Methods for achieving and maintaining low temperature in cryostats

The choice of cooling system depends on the project, materials and required temperature ranges, and researchers have several available options. For reaching temperatures below 1 K, here are a few refrigeration techniques:

  • Adiabatic demagnetization refrigeration (ADR) uses the magnetic properties of certain materials which through inducing changes in magnetic field and magnetic entropy produce a cooling effect. The cyclical process of isolation, adiabatic demagnetization, heat dumping and re-magnetization allows for the maintenance of constant temperature.
  • Pulse tube refrigeration creates a pulsating flow of helium gas through cyclical compression and expansion to induce a thermal exchange to transfer heat between the gas and its surroundings.
  • The helium dilution technique typically dilutes helium-3 in helium-4 to produce a cooling effect, with the continuous circulation, separation and mixing of isotopes working to maintain the low temperatures.

Cryostats can also be specialized and configured in many ways to suit a variety of research interests. For example, research investigating the magneto-optical properties of materials can employ magneto-optical cryostats, which feature low temperatures, optical access, and a high-field magnet for the application of strong magnetic fields. Optical cryostats can feature optical measurement probes, detectors and other tools for conducting optical experiments at super-low temperatures.

In terms of speed for reaching sub-Kelvin temperatures, kiutra’s L-Type Rapid cryostat can achieve cooling of 100 mK-300 mK in three hours.

Applications of cryostats at different temperatures

Researchers in many fields take advantage of the precision measurement and elimination of background noise afforded by using cryostats.

Superconductivity experiments

In areas from quantum computing to medicine, energy storage and beyond, superconductivity has become a central concept to drive research and innovation forward, and cryogenics is at the heart of the discipline. For example, cryostats are used to investigate properties of so-called high-temperature superconductors, to study superconducting qubits for quantum devices and computers and in the development of new superconductive magnets and materials.

Photonics and optics

In photonics and optics, researchers use cryostats to conduct research in areas such as low-temperature spectroscopy, infrared and terahertz photonics, quantum optics, superconducting photon detectors and some branches of astrophysics.
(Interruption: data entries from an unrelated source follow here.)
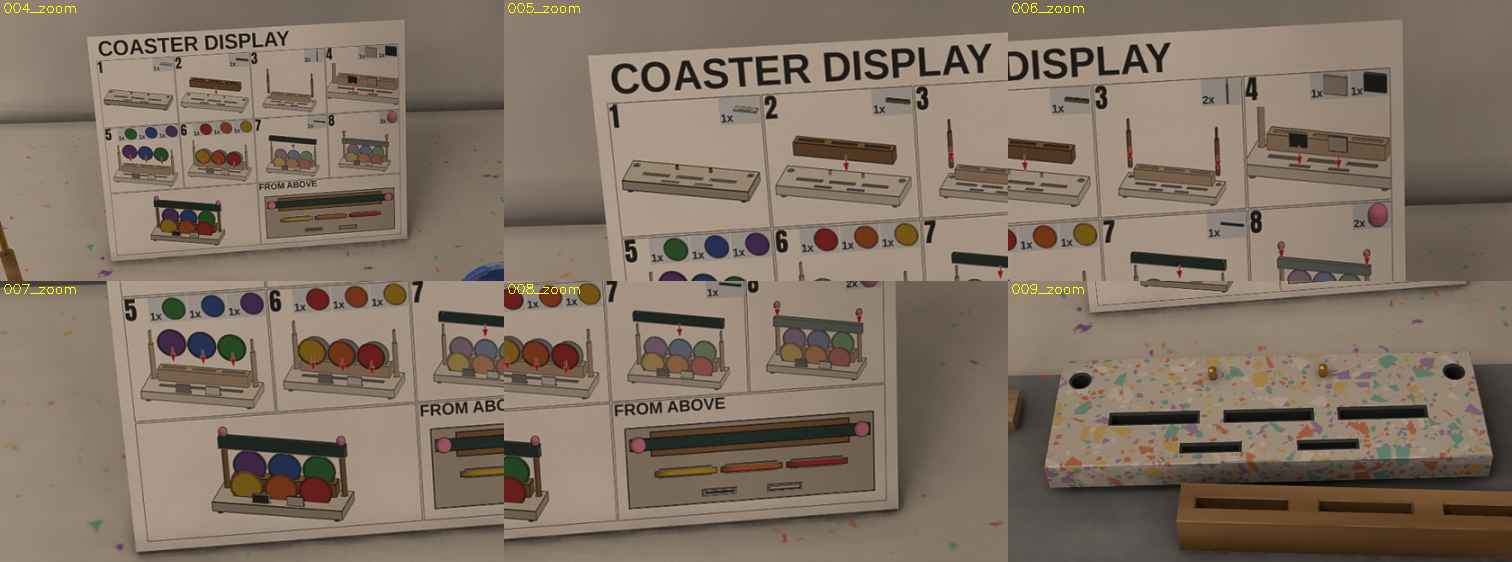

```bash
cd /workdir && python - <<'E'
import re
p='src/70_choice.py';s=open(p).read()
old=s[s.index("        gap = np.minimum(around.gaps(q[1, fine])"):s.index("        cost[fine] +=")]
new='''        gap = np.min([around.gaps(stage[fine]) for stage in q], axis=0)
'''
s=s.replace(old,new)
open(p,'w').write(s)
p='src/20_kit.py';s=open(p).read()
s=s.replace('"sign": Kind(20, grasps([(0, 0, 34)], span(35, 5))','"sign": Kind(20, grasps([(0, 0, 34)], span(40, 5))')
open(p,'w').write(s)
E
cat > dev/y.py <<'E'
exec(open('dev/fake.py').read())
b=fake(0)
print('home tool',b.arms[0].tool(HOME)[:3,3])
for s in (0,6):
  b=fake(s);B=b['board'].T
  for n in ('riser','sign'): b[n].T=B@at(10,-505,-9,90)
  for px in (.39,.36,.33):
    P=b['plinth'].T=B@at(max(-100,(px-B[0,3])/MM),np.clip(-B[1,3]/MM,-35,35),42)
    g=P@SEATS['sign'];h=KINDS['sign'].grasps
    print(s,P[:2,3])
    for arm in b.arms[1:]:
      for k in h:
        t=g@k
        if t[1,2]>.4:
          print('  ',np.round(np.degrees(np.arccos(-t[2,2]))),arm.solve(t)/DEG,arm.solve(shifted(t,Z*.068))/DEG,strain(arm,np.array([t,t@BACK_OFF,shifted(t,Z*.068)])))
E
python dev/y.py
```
kiutra and our research partners are supporting new applications of cryogenics to push innovation forward, for example, in the field of quantum computing where we collaborates with industry partners on the testing of quantum computer hardware and control electronics.

Overall importance of cryostat temperature control

Cryogenics is featured in much of today’s research and innovation, and thus, cryostats for low temperature are key to experimentation and development across many fields. Maintaining and controlling cryostat temperature is a multifaceted procedure involving cooling systems and precise control systems. kiutra’s solutions can help deliver effective and impactful results for companies and labs incorporating cryogenics into their research programs.